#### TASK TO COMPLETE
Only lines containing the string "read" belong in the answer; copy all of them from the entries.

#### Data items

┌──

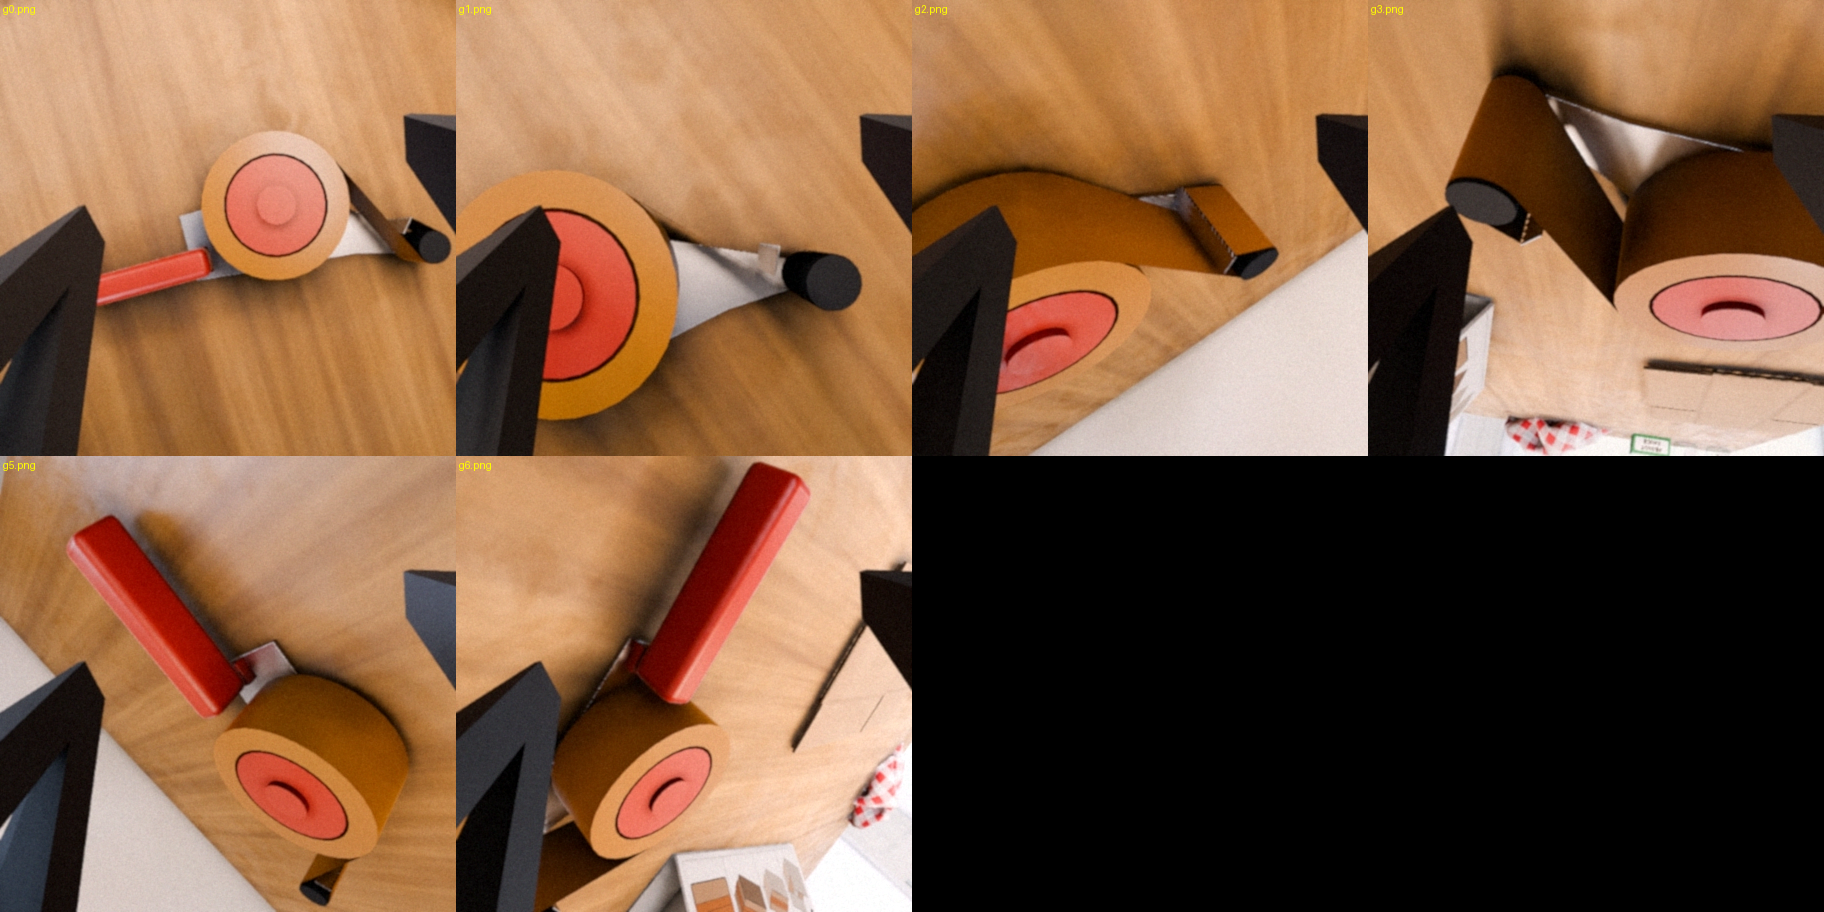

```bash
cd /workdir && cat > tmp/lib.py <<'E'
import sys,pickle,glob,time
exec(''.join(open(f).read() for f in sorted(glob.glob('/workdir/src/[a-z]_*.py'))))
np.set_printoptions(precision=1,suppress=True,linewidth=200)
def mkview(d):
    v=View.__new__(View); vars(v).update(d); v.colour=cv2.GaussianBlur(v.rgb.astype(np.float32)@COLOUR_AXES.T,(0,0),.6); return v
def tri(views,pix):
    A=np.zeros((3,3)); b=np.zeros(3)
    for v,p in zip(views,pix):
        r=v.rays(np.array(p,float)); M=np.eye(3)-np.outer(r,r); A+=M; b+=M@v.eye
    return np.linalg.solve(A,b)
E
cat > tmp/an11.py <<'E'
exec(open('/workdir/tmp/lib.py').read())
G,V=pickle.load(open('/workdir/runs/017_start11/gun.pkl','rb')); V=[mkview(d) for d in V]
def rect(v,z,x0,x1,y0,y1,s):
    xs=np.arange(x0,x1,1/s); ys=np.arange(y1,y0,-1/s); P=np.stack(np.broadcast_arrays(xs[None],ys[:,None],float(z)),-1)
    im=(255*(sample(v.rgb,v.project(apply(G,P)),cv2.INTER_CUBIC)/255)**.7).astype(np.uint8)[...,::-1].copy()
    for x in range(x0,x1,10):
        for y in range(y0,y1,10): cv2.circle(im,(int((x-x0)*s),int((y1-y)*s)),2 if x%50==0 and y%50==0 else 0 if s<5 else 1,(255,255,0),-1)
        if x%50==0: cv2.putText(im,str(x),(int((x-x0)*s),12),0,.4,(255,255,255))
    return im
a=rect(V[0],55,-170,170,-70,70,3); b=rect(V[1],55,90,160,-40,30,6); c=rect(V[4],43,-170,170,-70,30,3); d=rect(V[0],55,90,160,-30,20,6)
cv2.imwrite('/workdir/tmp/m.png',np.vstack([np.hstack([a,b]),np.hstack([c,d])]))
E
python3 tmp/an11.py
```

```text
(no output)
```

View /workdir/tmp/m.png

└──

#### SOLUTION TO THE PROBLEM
exec(''.join(open(f).read() for f in sorted(glob.glob('/workdir/src/[a-z]_*.py'))))
exec(open('/workdir/tmp/lib.py').read())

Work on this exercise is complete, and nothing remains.